Марат кинул вниз слепым броском полную горсть земли. Тоня с Зиной последовали его примеру. С минуту еще слышались мягкие земляные всплески, а потом и они стихли...
Люди молча побрели к автобусам. Марат остался один у подножия холмика, укрытого венками. Немного не дожила тетя Вася до цветения тюльпанов, за которыми, бывало, сама ходила в свое облюбованное местечко, где сохранились именно красные тюльпаны.
Какая пустота в душе: Марат чувствовал себя кругом одиноким. Тетя Вася умела заслонять собой минувшее, и вот оно внезапно обнажилось глубоким, зияющим провалом — и одиночество твое кажется неодолимым.

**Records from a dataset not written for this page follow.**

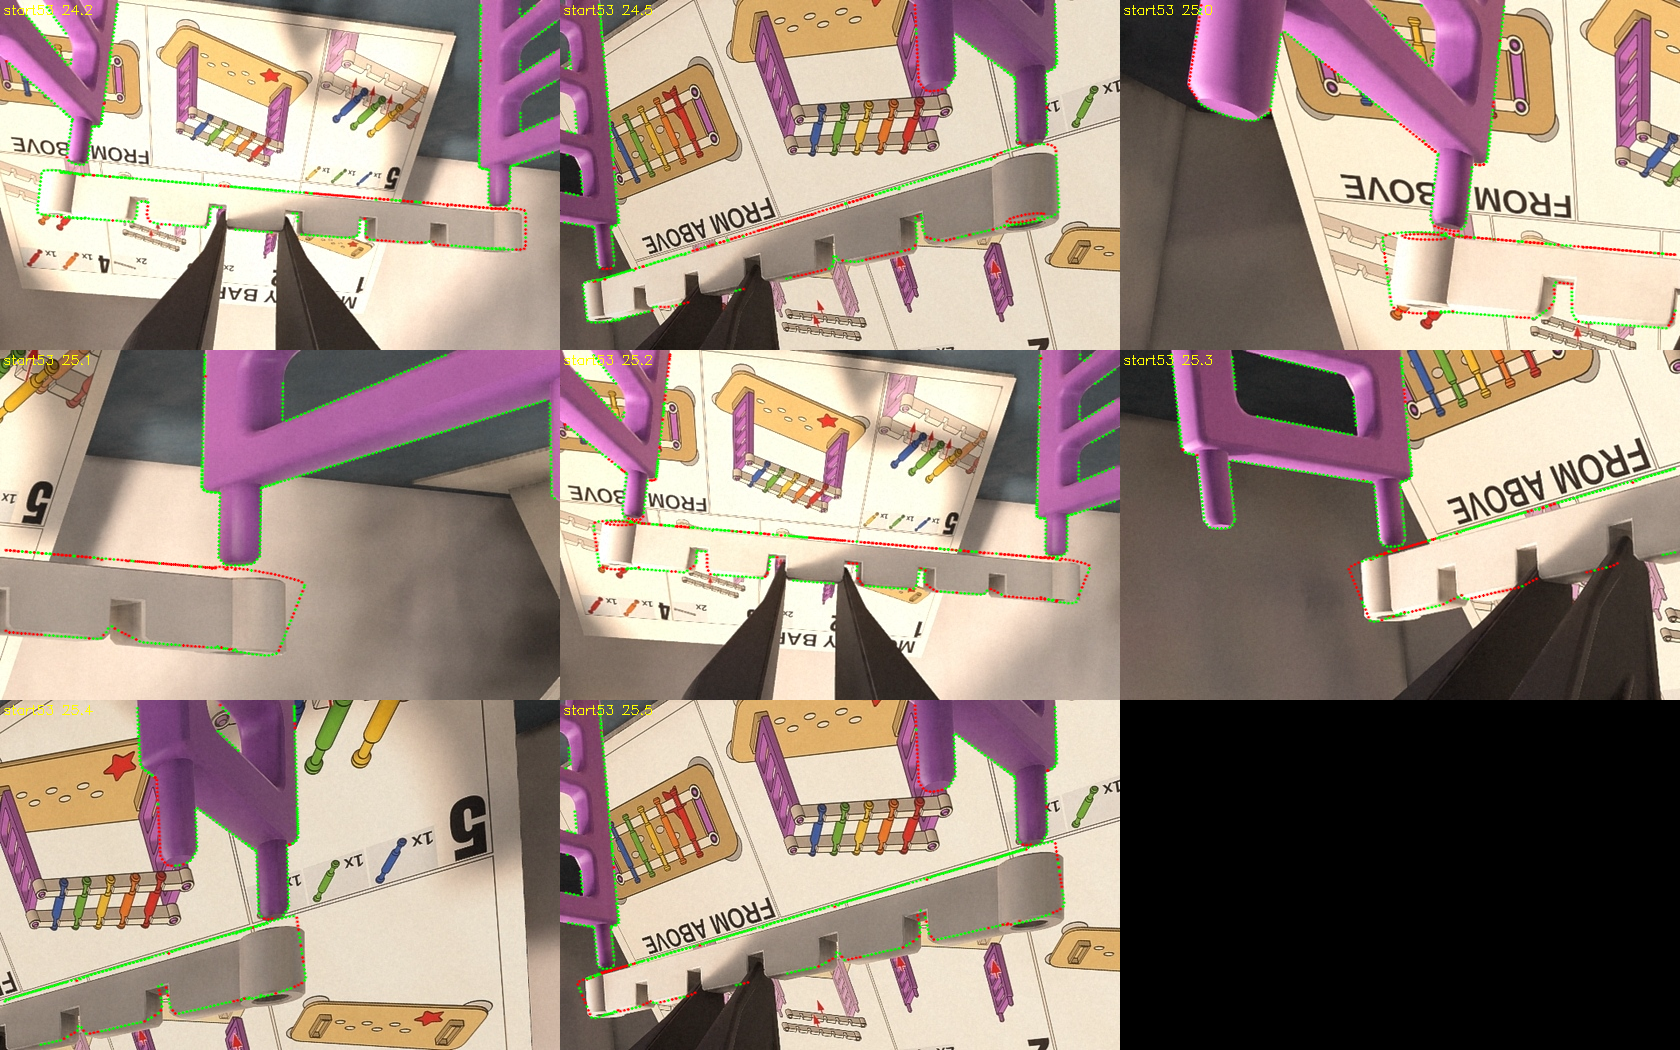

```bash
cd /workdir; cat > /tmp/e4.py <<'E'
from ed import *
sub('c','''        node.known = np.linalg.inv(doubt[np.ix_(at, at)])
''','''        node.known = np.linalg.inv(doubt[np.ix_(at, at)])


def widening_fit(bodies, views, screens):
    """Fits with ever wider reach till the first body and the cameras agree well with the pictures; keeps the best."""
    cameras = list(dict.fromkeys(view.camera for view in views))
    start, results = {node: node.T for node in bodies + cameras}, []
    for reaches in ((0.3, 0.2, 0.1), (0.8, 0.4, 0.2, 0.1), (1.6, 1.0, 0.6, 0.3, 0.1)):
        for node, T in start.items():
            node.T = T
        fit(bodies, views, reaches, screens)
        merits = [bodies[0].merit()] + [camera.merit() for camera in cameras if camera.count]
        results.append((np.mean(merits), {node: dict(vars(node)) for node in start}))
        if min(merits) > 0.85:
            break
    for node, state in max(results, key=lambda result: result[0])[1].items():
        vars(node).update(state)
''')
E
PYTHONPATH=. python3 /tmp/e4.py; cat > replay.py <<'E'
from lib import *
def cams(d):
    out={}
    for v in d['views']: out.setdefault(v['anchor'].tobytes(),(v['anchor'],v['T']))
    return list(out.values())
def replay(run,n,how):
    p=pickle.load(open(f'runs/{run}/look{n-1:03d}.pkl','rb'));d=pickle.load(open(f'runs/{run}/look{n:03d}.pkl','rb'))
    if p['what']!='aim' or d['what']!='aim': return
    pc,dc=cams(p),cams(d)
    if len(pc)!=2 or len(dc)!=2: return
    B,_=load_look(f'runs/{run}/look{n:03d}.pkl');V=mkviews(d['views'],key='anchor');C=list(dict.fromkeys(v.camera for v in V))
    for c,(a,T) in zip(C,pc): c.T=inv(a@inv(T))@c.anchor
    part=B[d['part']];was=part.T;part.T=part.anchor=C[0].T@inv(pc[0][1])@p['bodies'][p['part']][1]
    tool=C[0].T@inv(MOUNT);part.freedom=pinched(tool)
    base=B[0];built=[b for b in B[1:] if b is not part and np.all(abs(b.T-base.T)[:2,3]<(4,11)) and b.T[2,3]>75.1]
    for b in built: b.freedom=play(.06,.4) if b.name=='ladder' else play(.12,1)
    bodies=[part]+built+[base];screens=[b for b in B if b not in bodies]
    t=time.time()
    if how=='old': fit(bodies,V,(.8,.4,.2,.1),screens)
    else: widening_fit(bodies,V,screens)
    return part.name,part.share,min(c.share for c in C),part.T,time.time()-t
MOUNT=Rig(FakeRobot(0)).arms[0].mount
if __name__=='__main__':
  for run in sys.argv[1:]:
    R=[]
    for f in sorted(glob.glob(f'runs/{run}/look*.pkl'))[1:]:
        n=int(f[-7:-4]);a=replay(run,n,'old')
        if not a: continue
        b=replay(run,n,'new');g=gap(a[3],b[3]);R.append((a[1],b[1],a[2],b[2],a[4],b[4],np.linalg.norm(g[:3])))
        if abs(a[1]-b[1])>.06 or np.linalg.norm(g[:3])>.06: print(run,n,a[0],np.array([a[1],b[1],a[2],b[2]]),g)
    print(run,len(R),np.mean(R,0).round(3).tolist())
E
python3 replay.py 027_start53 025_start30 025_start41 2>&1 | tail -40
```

Он нечаянно подумал о деньгах тети Васи, сбереженных про черный день. Ему сделалось совсем не по себе. Неужели она могла тревожиться, что ей не к кому будет приклонить голову в старости? Да разве он чем обидел ее хоть раз? Кто теперь скажет тебе всю правду? Только совесть. Да, совесть всегда мучает живых, пусть живые и не виноваты перед мертвыми.
Дома, когда все разошлись с поминального обеда. Марат снова ощутил такой сильный накат тоски, что места не находил в пустой квартире. Он позвал Марину, дочерей.
— Пожалуйста, в ее комнате ничего не трогайте.
Девочки опустили головы. Они повзрослели за эти дни, и он, думая о том, как Тоня с Зиной были трогательно привязаны к тете Васе, полушепотом добавил:
— Никогда не забывайте ее.
— Что ты, папа, милый? — печально отозвалась старшая.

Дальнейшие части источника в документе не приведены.